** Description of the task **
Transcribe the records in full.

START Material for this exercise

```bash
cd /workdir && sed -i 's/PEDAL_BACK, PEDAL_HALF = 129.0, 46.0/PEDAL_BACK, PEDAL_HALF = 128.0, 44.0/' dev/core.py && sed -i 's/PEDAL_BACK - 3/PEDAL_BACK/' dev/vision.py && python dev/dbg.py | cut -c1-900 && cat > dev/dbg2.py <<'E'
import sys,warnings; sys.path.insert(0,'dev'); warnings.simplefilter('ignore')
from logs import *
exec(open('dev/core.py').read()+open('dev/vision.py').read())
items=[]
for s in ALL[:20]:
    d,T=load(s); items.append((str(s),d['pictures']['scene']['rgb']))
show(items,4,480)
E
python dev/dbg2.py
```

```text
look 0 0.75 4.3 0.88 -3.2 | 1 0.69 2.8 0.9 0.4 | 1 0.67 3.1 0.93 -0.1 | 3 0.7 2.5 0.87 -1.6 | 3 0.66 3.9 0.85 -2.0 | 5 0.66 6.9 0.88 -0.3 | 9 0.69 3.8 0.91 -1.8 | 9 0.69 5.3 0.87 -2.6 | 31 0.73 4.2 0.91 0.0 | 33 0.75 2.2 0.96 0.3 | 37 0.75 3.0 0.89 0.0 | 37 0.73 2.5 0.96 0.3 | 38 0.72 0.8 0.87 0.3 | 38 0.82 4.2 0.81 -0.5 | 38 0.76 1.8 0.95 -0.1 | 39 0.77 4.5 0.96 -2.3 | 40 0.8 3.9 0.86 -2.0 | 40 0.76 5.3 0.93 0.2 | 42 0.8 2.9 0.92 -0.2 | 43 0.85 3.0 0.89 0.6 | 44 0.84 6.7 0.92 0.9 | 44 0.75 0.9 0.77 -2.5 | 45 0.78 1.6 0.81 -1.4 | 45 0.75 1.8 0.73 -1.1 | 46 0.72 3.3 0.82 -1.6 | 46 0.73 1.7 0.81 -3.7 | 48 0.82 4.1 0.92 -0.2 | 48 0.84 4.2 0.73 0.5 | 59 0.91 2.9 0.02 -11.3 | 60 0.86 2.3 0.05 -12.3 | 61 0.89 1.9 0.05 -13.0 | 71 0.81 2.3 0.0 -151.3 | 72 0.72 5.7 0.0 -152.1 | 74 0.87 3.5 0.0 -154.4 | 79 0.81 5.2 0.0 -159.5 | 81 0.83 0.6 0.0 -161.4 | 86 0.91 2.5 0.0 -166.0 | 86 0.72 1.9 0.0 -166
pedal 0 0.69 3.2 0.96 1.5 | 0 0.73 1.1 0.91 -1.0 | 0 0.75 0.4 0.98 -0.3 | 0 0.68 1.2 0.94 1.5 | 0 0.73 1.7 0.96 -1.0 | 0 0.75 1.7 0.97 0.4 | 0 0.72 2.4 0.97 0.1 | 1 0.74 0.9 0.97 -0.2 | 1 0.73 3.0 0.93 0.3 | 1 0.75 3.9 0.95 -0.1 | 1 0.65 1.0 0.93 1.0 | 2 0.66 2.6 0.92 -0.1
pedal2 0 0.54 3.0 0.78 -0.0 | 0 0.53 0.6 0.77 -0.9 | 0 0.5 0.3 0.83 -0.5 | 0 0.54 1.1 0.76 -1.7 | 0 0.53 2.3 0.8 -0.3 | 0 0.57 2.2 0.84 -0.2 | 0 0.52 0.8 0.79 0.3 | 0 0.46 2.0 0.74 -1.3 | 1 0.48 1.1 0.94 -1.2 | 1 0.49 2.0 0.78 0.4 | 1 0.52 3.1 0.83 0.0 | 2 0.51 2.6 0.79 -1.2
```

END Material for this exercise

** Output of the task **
```bash
cd /workdir && sed -i 's/PEDAL_BACK, PEDAL_HALF = 129.0, 46.0/PEDAL_BACK, PEDAL_HALF = 128.0, 44.0/' dev/core.py && sed -i 's/PEDAL_BACK - 3/PEDAL_BACK/' dev/vision.py && python dev/dbg.py | cut -c1-900 && cat > dev/dbg2.py <<'E'
import sys,warnings; sys.path.insert(0,'dev'); warnings.simplefilter('ignore')
from logs import *
exec(open('dev/core.py').read()+open('dev/vision.py').read())
items=[]
for s in ALL[:20]:
    d,T=load(s); items.append((str(s),d['pictures']['scene']['rgb']))
show(items,4,480)
E
python dev/dbg2.py
```

```text
look 0 0.75 4.3 0.88 -3.2 | 1 0.69 2.8 0.9 0.4 | 1 0.67 3.1 0.93 -0.1 | 3 0.7 2.5 0.87 -1.6 | 3 0.66 3.9 0.85 -2.0 | 5 0.66 6.9 0.88 -0.3 | 9 0.69 3.8 0.91 -1.8 | 9 0.69 5.3 0.87 -2.6 | 31 0.73 4.2 0.91 0.0 | 33 0.75 2.2 0.96 0.3 | 37 0.75 3.0 0.89 0.0 | 37 0.73 2.5 0.96 0.3 | 38 0.72 0.8 0.87 0.3 | 38 0.82 4.2 0.81 -0.5 | 38 0.76 1.8 0.95 -0.1 | 39 0.77 4.5 0.96 -2.3 | 40 0.8 3.9 0.86 -2.0 | 40 0.76 5.3 0.93 0.2 | 42 0.8 2.9 0.92 -0.2 | 43 0.85 3.0 0.89 0.6 | 44 0.84 6.7 0.92 0.9 | 44 0.75 0.9 0.77 -2.5 | 45 0.78 1.6 0.81 -1.4 | 45 0.75 1.8 0.73 -1.1 | 46 0.72 3.3 0.82 -1.6 | 46 0.73 1.7 0.81 -3.7 | 48 0.82 4.1 0.92 -0.2 | 48 0.84 4.2 0.73 0.5 | 59 0.91 2.9 0.02 -11.3 | 60 0.86 2.3 0.05 -12.3 | 61 0.89 1.9 0.05 -13.0 | 71 0.81 2.3 0.0 -151.3 | 72 0.72 5.7 0.0 -152.1 | 74 0.87 3.5 0.0 -154.4 | 79 0.81 5.2 0.0 -159.5 | 81 0.83 0.6 0.0 -161.4 | 86 0.91 2.5 0.0 -166.0 | 86 0.72 1.9 0.0 -166
pedal 0 0.69 3.2 0.96 1.5 | 0 0.73 1.1 0.91 -1.0 | 0 0.75 0.4 0.98 -0.3 | 0 0.68 1.2 0.94 1.5 | 0 0.73 1.7 0.96 -1.0 | 0 0.75 1.7 0.97 0.4 | 0 0.72 2.4 0.97 0.1 | 1 0.74 0.9 0.97 -0.2 | 1 0.73 3.0 0.93 0.3 | 1 0.75 3.9 0.95 -0.1 | 1 0.65 1.0 0.93 1.0 | 2 0.66 2.6 0.92 -0.1
pedal2 0 0.54 3.0 0.78 -0.0 | 0 0.53 0.6 0.77 -0.9 | 0 0.5 0.3 0.83 -0.5 | 0 0.54 1.1 0.76 -1.7 | 0 0.53 2.3 0.8 -0.3 | 0 0.57 2.2 0.84 -0.2 | 0 0.52 0.8 0.79 0.3 | 0 0.46 2.0 0.74 -1.3 | 1 0.48 1.1 0.94 -1.2 | 1 0.49 2.0 0.78 0.4 | 1 0.52 3.1 0.83 0.0 | 2 0.51 2.6 0.79 -1.2
```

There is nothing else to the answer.